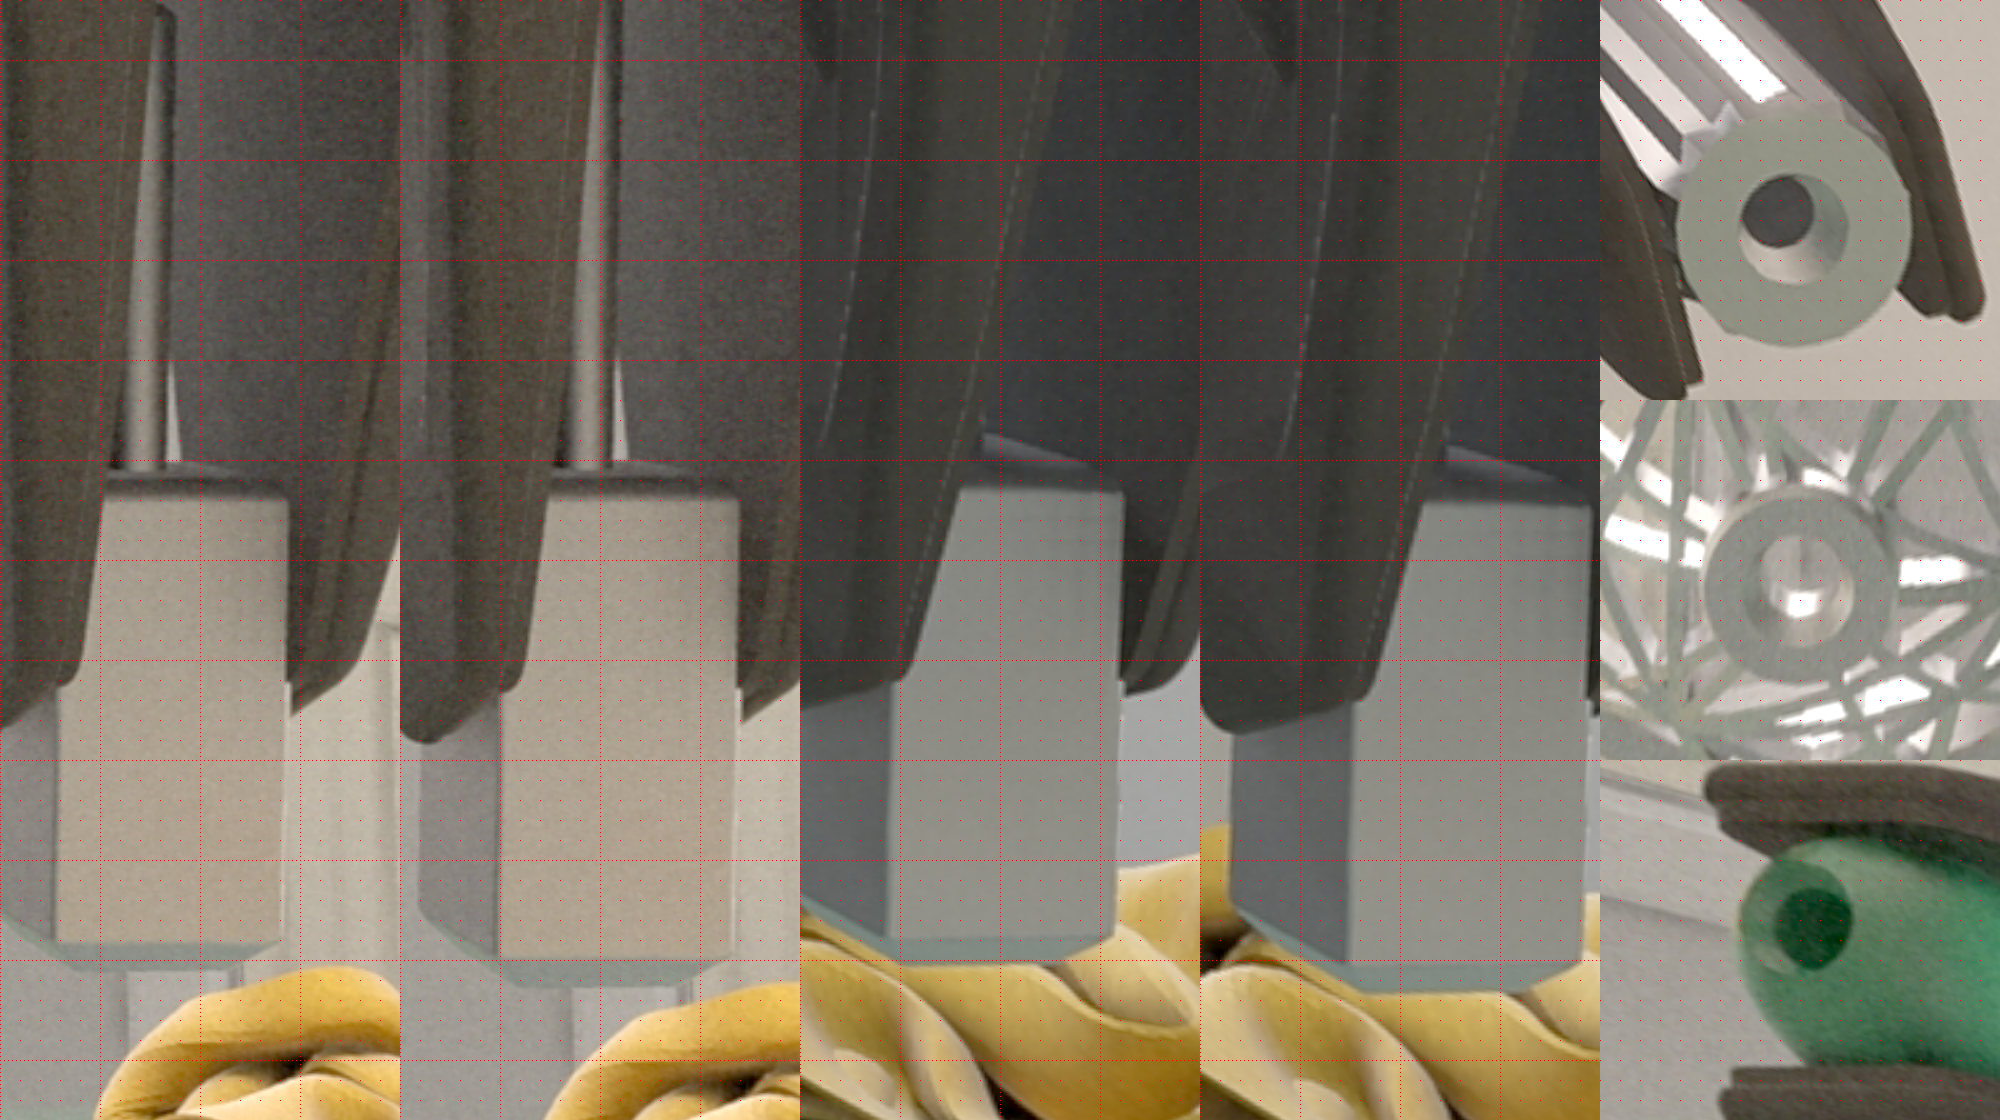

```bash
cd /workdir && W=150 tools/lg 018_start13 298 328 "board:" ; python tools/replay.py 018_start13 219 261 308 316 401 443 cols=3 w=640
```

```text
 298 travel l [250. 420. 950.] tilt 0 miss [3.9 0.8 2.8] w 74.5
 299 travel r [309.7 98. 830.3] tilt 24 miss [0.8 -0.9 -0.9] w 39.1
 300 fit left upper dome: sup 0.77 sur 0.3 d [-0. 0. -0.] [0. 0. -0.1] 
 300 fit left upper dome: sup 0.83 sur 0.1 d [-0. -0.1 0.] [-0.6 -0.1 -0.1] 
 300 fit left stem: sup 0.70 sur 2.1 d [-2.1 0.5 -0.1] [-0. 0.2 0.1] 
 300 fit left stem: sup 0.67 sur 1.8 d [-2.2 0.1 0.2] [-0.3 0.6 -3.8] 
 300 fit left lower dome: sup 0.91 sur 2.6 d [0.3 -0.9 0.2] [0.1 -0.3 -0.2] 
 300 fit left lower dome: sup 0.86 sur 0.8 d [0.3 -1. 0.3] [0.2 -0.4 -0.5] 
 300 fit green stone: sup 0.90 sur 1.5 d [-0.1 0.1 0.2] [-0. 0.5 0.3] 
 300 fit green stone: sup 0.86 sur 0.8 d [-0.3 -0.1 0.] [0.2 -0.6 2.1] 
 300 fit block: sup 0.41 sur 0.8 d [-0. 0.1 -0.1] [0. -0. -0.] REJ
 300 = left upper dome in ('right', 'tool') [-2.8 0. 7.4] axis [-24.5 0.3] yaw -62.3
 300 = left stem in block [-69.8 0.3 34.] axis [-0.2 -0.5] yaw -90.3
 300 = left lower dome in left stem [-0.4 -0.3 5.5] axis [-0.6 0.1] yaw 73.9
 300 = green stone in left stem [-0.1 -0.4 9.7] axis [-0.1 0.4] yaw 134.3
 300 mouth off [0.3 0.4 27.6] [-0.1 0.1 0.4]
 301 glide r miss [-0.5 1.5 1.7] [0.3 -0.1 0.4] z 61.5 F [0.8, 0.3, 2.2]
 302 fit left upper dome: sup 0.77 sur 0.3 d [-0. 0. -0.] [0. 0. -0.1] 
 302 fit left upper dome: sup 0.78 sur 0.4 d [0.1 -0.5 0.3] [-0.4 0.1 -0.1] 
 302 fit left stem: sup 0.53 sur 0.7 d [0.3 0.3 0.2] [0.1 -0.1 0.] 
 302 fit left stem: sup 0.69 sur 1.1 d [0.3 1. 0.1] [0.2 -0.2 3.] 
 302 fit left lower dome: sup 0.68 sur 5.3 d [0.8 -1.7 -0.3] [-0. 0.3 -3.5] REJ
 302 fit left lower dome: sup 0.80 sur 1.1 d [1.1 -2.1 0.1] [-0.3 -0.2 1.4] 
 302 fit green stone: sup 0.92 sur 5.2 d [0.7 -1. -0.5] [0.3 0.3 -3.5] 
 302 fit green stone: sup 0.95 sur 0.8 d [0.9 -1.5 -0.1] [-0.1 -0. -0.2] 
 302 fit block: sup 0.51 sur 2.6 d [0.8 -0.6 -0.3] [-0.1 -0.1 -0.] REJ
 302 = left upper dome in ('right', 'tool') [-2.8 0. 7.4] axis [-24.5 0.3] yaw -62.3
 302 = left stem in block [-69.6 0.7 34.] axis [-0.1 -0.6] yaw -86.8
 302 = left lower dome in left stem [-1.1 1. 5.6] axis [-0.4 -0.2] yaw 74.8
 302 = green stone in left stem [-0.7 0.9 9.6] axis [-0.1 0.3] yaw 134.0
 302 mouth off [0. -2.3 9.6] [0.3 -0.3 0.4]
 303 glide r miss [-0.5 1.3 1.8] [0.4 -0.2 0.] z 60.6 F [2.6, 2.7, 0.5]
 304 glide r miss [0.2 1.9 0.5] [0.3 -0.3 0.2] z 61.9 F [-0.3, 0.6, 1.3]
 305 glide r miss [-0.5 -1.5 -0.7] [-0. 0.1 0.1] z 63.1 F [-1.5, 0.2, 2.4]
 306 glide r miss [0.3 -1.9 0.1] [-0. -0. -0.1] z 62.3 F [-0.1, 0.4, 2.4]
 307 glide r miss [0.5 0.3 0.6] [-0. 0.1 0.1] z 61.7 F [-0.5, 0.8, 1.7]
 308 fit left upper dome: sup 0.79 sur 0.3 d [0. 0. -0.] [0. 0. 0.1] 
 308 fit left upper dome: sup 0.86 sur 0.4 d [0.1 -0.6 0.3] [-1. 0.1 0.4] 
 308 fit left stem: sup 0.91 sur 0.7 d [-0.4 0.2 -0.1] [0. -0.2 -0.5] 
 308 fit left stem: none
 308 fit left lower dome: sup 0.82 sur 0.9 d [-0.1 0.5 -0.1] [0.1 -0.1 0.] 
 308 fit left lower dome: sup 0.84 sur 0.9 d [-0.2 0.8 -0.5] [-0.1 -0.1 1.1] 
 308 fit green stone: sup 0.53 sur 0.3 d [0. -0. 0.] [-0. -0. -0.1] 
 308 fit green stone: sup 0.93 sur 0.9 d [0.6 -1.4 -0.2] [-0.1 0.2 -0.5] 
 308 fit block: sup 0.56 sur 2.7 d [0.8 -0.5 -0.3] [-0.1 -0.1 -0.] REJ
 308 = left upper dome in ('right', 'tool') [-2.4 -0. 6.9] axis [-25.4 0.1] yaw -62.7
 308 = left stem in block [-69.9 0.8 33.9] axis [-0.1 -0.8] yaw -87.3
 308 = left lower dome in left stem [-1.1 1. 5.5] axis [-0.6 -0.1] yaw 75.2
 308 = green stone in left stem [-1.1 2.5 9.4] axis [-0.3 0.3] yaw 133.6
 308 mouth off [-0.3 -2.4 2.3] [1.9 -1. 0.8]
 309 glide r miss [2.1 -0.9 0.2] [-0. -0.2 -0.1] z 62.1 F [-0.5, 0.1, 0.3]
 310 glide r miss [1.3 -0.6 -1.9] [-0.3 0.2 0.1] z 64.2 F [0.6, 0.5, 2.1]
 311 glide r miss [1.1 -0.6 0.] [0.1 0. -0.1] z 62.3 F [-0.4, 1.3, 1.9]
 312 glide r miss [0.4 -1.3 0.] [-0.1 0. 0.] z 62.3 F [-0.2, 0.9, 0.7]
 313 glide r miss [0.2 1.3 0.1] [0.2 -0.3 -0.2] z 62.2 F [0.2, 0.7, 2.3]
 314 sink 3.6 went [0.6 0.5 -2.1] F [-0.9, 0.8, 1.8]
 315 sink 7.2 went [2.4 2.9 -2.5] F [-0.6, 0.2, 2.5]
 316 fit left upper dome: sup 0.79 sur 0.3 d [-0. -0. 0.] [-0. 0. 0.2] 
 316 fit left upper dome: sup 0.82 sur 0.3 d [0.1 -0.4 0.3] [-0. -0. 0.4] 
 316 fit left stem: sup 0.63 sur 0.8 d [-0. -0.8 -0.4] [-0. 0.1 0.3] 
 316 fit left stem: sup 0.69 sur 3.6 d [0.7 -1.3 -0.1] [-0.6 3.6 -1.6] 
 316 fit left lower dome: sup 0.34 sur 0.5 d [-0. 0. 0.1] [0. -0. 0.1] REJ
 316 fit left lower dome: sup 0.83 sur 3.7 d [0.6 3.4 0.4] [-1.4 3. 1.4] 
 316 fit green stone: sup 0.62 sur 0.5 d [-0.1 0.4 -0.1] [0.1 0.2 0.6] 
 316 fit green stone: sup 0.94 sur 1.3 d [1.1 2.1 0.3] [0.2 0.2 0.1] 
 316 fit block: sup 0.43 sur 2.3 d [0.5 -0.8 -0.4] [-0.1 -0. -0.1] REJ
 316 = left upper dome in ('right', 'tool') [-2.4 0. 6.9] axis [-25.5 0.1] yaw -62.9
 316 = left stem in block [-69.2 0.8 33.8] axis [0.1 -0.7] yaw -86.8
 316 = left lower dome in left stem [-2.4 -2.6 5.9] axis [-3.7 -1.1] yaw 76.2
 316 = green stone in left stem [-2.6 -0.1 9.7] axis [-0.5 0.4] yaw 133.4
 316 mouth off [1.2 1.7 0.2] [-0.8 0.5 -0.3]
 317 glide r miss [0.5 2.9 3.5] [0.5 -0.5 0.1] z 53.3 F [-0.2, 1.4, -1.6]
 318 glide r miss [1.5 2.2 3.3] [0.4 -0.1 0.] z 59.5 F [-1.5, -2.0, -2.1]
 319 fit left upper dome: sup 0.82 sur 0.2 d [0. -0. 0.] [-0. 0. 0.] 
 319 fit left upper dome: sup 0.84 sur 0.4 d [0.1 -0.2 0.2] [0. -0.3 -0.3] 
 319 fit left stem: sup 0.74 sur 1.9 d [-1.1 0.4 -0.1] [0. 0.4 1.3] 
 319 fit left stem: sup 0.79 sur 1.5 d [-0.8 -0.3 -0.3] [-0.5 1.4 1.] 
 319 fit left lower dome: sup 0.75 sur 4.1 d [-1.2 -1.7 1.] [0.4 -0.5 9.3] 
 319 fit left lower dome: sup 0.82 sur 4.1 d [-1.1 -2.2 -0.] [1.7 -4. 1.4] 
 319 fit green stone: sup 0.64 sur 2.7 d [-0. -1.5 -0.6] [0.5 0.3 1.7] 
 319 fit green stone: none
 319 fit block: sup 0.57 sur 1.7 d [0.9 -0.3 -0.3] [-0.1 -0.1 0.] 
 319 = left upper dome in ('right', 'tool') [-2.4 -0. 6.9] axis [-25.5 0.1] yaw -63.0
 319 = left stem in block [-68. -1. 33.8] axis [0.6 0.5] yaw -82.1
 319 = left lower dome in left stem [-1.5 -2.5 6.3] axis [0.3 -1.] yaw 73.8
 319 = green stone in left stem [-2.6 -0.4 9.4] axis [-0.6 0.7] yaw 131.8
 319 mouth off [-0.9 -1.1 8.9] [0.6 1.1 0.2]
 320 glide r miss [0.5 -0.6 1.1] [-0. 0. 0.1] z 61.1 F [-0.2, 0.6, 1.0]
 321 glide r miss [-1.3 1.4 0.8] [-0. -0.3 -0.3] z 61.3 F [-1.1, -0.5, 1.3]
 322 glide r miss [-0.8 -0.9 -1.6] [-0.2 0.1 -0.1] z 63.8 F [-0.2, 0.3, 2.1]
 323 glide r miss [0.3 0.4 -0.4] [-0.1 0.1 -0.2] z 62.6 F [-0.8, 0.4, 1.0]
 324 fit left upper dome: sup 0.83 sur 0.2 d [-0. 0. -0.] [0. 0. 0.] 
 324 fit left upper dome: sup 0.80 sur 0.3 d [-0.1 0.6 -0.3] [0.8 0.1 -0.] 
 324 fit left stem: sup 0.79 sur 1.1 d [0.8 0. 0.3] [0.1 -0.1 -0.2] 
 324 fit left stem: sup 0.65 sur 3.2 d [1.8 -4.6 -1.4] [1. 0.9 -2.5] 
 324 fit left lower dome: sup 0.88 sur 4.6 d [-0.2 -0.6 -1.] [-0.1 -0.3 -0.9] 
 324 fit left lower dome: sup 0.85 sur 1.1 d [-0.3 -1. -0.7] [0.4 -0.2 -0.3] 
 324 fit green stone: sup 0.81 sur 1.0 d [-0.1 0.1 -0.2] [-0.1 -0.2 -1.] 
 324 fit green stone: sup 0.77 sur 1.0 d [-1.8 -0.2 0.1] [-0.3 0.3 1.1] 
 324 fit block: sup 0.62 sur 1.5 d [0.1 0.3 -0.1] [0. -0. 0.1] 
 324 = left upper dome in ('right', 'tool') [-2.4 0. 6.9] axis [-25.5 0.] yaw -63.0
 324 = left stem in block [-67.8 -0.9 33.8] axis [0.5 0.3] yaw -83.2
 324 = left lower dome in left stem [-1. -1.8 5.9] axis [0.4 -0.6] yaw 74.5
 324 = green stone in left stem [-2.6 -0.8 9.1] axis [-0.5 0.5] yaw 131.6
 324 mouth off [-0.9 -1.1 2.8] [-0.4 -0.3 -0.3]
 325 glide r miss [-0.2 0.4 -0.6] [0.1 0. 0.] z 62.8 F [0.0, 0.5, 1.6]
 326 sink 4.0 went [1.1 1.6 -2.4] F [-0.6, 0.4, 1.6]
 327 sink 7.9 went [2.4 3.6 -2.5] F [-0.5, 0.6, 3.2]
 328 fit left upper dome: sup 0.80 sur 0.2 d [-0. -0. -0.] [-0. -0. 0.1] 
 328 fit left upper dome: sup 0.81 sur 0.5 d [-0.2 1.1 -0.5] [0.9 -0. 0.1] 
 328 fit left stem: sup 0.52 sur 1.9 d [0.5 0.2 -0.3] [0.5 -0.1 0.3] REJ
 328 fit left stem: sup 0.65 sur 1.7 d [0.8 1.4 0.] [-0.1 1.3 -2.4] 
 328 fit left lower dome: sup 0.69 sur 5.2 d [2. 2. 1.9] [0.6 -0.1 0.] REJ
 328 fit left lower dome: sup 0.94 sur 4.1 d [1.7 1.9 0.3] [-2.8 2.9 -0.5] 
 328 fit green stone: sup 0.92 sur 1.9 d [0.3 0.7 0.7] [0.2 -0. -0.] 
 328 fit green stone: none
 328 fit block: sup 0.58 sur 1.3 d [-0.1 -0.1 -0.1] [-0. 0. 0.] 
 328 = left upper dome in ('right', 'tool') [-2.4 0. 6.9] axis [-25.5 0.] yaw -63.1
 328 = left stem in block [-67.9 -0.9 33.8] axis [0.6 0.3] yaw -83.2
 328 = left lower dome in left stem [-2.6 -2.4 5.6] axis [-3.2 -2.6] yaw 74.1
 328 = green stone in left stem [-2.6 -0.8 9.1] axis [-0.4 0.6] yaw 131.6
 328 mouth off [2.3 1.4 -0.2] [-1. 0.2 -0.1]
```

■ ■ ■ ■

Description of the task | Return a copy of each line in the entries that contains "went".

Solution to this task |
 314 sink 3.6 went [0.6 0.5 -2.1] F [-0.9, 0.8, 1.8]
 315 sink 7.2 went [2.4 2.9 -2.5] F [-0.6, 0.2, 2.5]
 326 sink 4.0 went [1.1 1.6 -2.4] F [-0.6, 0.4, 1.6]
 327 sink 7.9 went [2.4 3.6 -2.5] F [-0.5, 0.6, 3.2]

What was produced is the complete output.